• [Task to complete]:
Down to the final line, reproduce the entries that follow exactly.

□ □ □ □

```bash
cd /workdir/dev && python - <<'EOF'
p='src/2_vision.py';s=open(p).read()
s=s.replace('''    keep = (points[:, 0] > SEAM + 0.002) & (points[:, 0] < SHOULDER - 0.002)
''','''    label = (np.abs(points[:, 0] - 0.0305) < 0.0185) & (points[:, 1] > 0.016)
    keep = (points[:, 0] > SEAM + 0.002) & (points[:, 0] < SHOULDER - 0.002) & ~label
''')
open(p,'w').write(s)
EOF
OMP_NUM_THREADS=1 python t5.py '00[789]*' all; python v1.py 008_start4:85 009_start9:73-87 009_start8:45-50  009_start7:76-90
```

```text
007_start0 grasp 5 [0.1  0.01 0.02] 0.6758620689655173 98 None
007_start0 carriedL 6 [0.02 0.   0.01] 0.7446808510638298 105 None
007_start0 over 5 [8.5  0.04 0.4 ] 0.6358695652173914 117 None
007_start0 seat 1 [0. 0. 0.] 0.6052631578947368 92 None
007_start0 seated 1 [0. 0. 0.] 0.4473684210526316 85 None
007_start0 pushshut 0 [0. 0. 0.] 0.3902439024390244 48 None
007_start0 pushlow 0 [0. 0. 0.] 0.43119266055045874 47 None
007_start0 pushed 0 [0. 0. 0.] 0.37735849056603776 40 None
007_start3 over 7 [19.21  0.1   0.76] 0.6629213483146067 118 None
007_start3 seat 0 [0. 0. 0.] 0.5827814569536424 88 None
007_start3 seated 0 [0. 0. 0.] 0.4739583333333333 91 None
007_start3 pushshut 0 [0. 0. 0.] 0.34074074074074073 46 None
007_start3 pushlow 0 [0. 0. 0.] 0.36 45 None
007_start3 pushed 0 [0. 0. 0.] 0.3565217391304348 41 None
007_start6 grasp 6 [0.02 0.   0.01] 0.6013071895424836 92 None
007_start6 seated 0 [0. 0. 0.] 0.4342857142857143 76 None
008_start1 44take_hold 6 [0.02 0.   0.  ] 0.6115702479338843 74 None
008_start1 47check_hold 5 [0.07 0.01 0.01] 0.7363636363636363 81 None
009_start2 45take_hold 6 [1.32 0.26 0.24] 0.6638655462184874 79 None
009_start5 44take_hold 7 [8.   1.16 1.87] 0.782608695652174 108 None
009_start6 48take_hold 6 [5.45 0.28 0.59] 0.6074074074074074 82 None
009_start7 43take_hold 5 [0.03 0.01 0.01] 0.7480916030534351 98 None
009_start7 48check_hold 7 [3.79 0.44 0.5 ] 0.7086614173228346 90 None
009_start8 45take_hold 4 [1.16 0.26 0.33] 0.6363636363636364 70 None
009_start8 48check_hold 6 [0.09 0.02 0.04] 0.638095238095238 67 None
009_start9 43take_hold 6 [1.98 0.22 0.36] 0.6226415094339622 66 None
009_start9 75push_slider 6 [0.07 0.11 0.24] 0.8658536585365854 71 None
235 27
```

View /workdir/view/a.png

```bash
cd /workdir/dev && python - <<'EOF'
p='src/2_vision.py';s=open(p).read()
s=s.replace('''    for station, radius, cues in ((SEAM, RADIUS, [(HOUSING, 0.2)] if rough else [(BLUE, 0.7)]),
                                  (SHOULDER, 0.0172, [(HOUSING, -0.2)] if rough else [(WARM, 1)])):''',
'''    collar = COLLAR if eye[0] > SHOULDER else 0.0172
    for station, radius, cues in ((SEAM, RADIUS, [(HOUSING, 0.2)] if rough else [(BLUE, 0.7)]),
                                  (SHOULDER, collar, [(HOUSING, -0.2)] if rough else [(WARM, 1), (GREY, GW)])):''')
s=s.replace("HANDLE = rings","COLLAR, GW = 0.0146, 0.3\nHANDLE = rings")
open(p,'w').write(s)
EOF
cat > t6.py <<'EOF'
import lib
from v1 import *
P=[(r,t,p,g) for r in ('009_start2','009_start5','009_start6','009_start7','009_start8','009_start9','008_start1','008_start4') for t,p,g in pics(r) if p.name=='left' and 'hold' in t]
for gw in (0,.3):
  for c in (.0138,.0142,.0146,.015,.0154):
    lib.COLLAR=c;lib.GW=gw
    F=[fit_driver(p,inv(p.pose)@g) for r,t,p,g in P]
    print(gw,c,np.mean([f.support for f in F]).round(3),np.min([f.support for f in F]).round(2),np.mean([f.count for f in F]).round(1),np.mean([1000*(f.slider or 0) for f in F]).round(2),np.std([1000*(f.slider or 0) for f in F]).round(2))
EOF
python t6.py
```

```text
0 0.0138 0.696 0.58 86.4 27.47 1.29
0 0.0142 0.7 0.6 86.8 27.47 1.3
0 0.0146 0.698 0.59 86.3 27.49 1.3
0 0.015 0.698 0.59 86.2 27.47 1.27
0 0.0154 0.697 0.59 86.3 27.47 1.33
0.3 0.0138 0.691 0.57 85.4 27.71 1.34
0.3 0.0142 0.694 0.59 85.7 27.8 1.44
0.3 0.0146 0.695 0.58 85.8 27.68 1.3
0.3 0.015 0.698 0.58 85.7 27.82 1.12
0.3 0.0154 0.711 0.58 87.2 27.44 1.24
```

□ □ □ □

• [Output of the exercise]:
```bash
cd /workdir/dev && python - <<'EOF'
p='src/2_vision.py';s=open(p).read()
s=s.replace('''    keep = (points[:, 0] > SEAM + 0.002) & (points[:, 0] < SHOULDER - 0.002)
''','''    label = (np.abs(points[:, 0] - 0.0305) < 0.0185) & (points[:, 1] > 0.016)
    keep = (points[:, 0] > SEAM + 0.002) & (points[:, 0] < SHOULDER - 0.002) & ~label
''')
open(p,'w').write(s)
EOF
OMP_NUM_THREADS=1 python t5.py '00[789]*' all; python v1.py 008_start4:85 009_start9:73-87 009_start8:45-50  009_start7:76-90
```

```text
007_start0 grasp 5 [0.1  0.01 0.02] 0.6758620689655173 98 None
007_start0 carriedL 6 [0.02 0.   0.01] 0.7446808510638298 105 None
007_start0 over 5 [8.5  0.04 0.4 ] 0.6358695652173914 117 None
007_start0 seat 1 [0. 0. 0.] 0.6052631578947368 92 None
007_start0 seated 1 [0. 0. 0.] 0.4473684210526316 85 None
007_start0 pushshut 0 [0. 0. 0.] 0.3902439024390244 48 None
007_start0 pushlow 0 [0. 0. 0.] 0.43119266055045874 47 None
007_start0 pushed 0 [0. 0. 0.] 0.37735849056603776 40 None
007_start3 over 7 [19.21  0.1   0.76] 0.6629213483146067 118 None
007_start3 seat 0 [0. 0. 0.] 0.5827814569536424 88 None
007_start3 seated 0 [0. 0. 0.] 0.4739583333333333 91 None
007_start3 pushshut 0 [0. 0. 0.] 0.34074074074074073 46 None
007_start3 pushlow 0 [0. 0. 0.] 0.36 45 None
007_start3 pushed 0 [0. 0. 0.] 0.3565217391304348 41 None
007_start6 grasp 6 [0.02 0.   0.01] 0.6013071895424836 92 None
007_start6 seated 0 [0. 0. 0.] 0.4342857142857143 76 None
008_start1 44take_hold 6 [0.02 0.   0.  ] 0.6115702479338843 74 None
008_start1 47check_hold 5 [0.07 0.01 0.01] 0.7363636363636363 81 None
009_start2 45take_hold 6 [1.32 0.26 0.24] 0.6638655462184874 79 None
009_start5 44take_hold 7 [8.   1.16 1.87] 0.782608695652174 108 None
009_start6 48take_hold 6 [5.45 0.28 0.59] 0.6074074074074074 82 None
009_start7 43take_hold 5 [0.03 0.01 0.01] 0.7480916030534351 98 None
009_start7 48check_hold 7 [3.79 0.44 0.5 ] 0.7086614173228346 90 None
009_start8 45take_hold 4 [1.16 0.26 0.33] 0.6363636363636364 70 None
009_start8 48check_hold 6 [0.09 0.02 0.04] 0.638095238095238 67 None
009_start9 43take_hold 6 [1.98 0.22 0.36] 0.6226415094339622 66 None
009_start9 75push_slider 6 [0.07 0.11 0.24] 0.8658536585365854 71 None
235 27
```

View /workdir/view/a.png

```bash
cd /workdir/dev && python - <<'EOF'
p='src/2_vision.py';s=open(p).read()
s=s.replace('''    for station, radius, cues in ((SEAM, RADIUS, [(HOUSING, 0.2)] if rough else [(BLUE, 0.7)]),
                                  (SHOULDER, 0.0172, [(HOUSING, -0.2)] if rough else [(WARM, 1)])):''',
'''    collar = COLLAR if eye[0] > SHOULDER else 0.0172
    for station, radius, cues in ((SEAM, RADIUS, [(HOUSING, 0.2)] if rough else [(BLUE, 0.7)]),
                                  (SHOULDER, collar, [(HOUSING, -0.2)] if rough else [(WARM, 1), (GREY, GW)])):''')
s=s.replace("HANDLE = rings","COLLAR, GW = 0.0146, 0.3\nHANDLE = rings")
open(p,'w').write(s)
EOF
cat > t6.py <<'EOF'
import lib
from v1 import *
P=[(r,t,p,g) for r in ('009_start2','009_start5','009_start6','009_start7','009_start8','009_start9','008_start1','008_start4') for t,p,g in pics(r) if p.name=='left' and 'hold' in t]
for gw in (0,.3):
  for c in (.0138,.0142,.0146,.015,.0154):
    lib.COLLAR=c;lib.GW=gw
    F=[fit_driver(p,inv(p.pose)@g) for r,t,p,g in P]
    print(gw,c,np.mean([f.support for f in F]).round(3),np.min([f.support for f in F]).round(2),np.mean([f.count for f in F]).round(1),np.mean([1000*(f.slider or 0) for f in F]).round(2),np.std([1000*(f.slider or 0) for f in F]).round(2))
EOF
python t6.py
```

```text
0 0.0138 0.696 0.58 86.4 27.47 1.29
0 0.0142 0.7 0.6 86.8 27.47 1.3
0 0.0146 0.698 0.59 86.3 27.49 1.3
0 0.015 0.698 0.59 86.2 27.47 1.27
0 0.0154 0.697 0.59 86.3 27.47 1.33
0.3 0.0138 0.691 0.57 85.4 27.71 1.34
0.3 0.0142 0.694 0.59 85.7 27.8 1.44
0.3 0.0146 0.695 0.58 85.8 27.68 1.3
0.3 0.015 0.698 0.58 85.7 27.82 1.12
0.3 0.0154 0.711 0.58 87.2 27.44 1.24
```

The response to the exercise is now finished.